Buckley Tower case goes to trial
Unit owners of Buckley Towers, a 40-year-old condominium complex in North Miami Beach, go to trial in Miami federal court Monday in a high-stakes battle over more than $18 million they claim the condo’s insurance company owes for damages caused by Hurricane Wilma.
The twin buildings, home to more than 500 mostly elderly unit owners, face possible condemnation by Miami-Dade County because of water damage, mildew, utility problems and roof or structural damage that owners claim is related to Wilma’s impact in 2005.
The lawsuit, filed by Daniel Rosenbaum, of Katzman Garfinkel Rosenbaum’s office in West Palm Beach, is the latest in a string of federal suits against global condo insurer QBE Insurance.
The court challenge highlights the plight of some older buildings in Miami-Dade County as they near their 40-year anniversary under the county’s recertification program. The program requires that commercial and condominium buildings undergo a rigorous re-inspection for safety when they hit the four-decade mark.

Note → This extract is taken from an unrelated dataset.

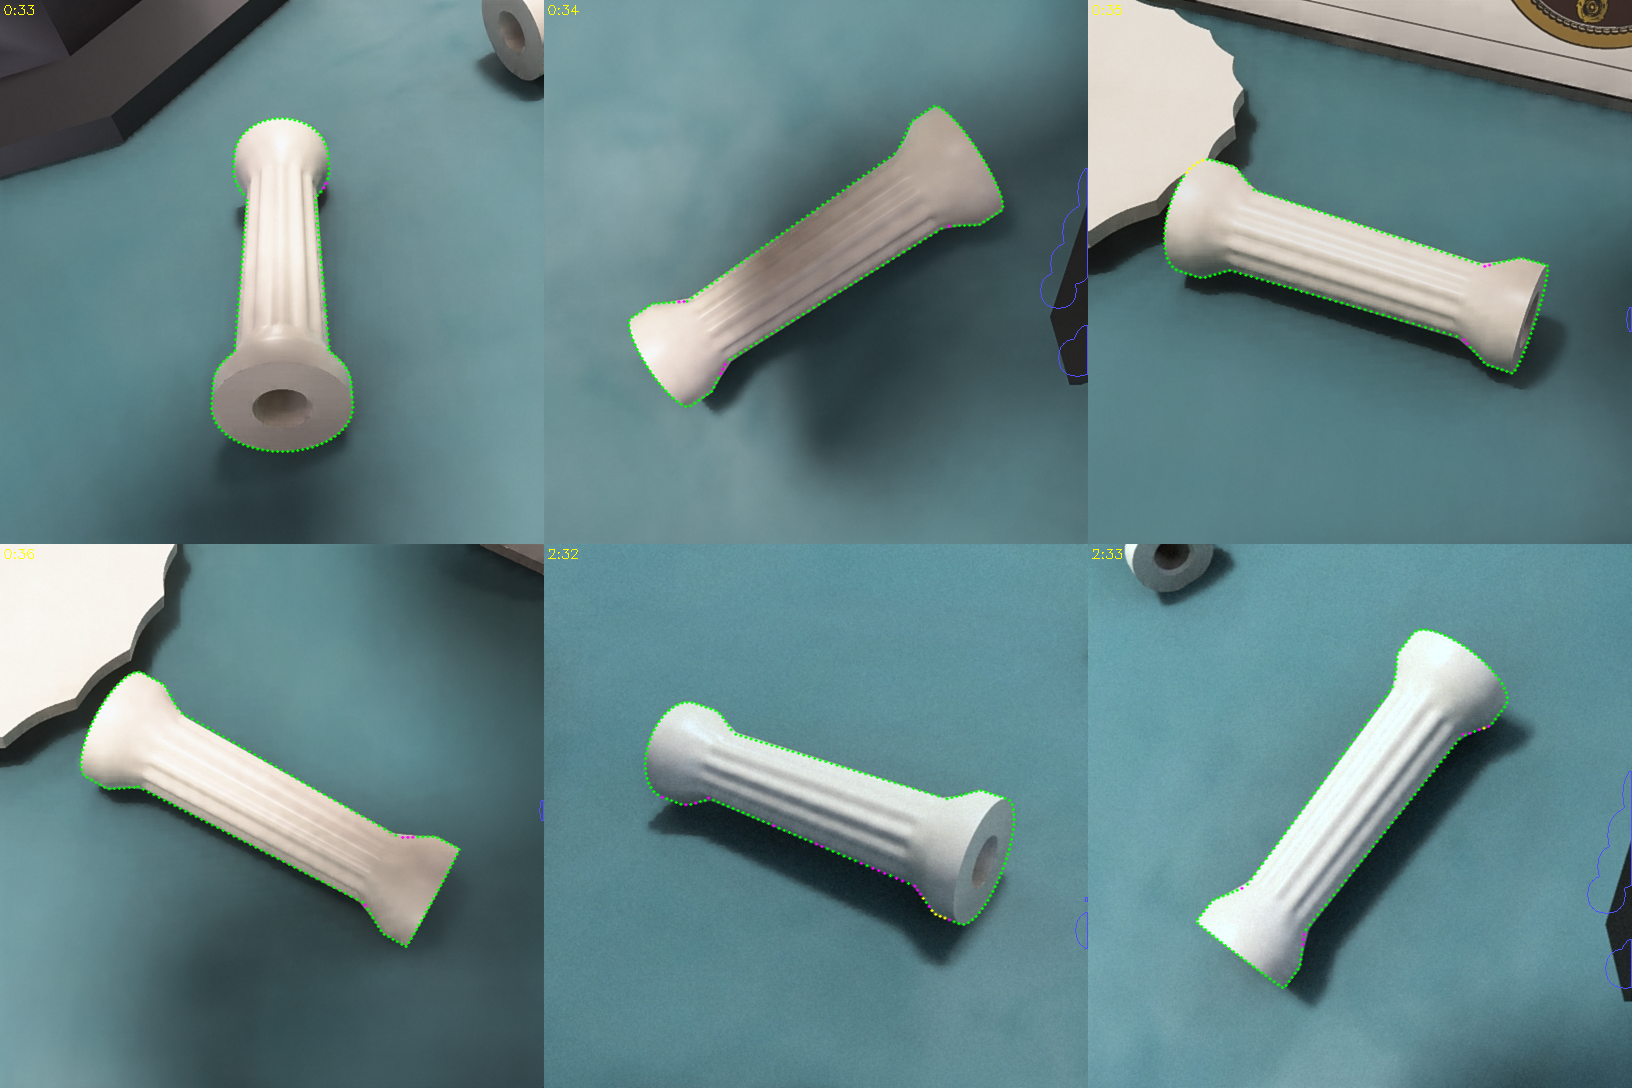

Recertification for Buckley Towers is crucial, but might not happen soon enough. The county already started a countdown toward condemning the buildings as uninhabitable last fall. That countdown was reset recently due to a technicality when Rosenbaum claimed the buildings had only been occupied for 39 years. But a new deadline for condemnation is approaching in the next few weeks.
According to the complaint, QBE owes more than $18 million for repairs. But, the insurer said in its answer to the complaint that Buckley Towers failed to comply with efforts to investigate damages at the building, and many problems are due to “wear and tear.”
QBE and its South Florida attorneys did not respond to requests for comment. According to the answer the company filed to the lawsuit, “some of the plaintiff’s alleged damages would be excluded … for wear and tear, decay, deterioration and the like” and for “rust or other corrosion, decay, deterioration, hidden or latent defect or any quality in the property that causes it to damage or destroy itself free credit report and score.”
Rosenbaum already won an $8.14 million judgment against QBE on behalf of Chalfonte Condominium in Boca Raton last year. But the Buckley case, he said, is far more dire.
“The people at Chalfonte were able to make repairs themselves and then argue over money,” Rosenbaum said. “The people at Buckley Towers are not so fortunate. Many are retirees on fixed incomes.”
Buckley Towers are two Y-shaped buildings, a popular style in the late 1960s and ’70s. That configuration caught Hurricane Wilma’s winds for a sustained period on Oct. 24, 2005, according to records from the National Oceanic and Atmospheric Association.
Rosenbaum is presenting radar images that he says show the North Miami area was especially hard hit. He said the towers actually wracked, or twisted slightly, in 105-mph sustained winds, causing structural joints to loosen.
The building had paid a premium of $202,896 for a 12-month policy. The condo, which has an annual budget of more than $2 million, also is struggling with foreclosures.
It received a $1.2 million loan last summer from the U.S. Small Business Administration to pursue the most needed repairs. A special assessment of $1.49 million last year did not address major needs. An assessment to cover all the damages to the building would cost about $8,000 to $10,000 per unit, the homeowner’s association has estimated.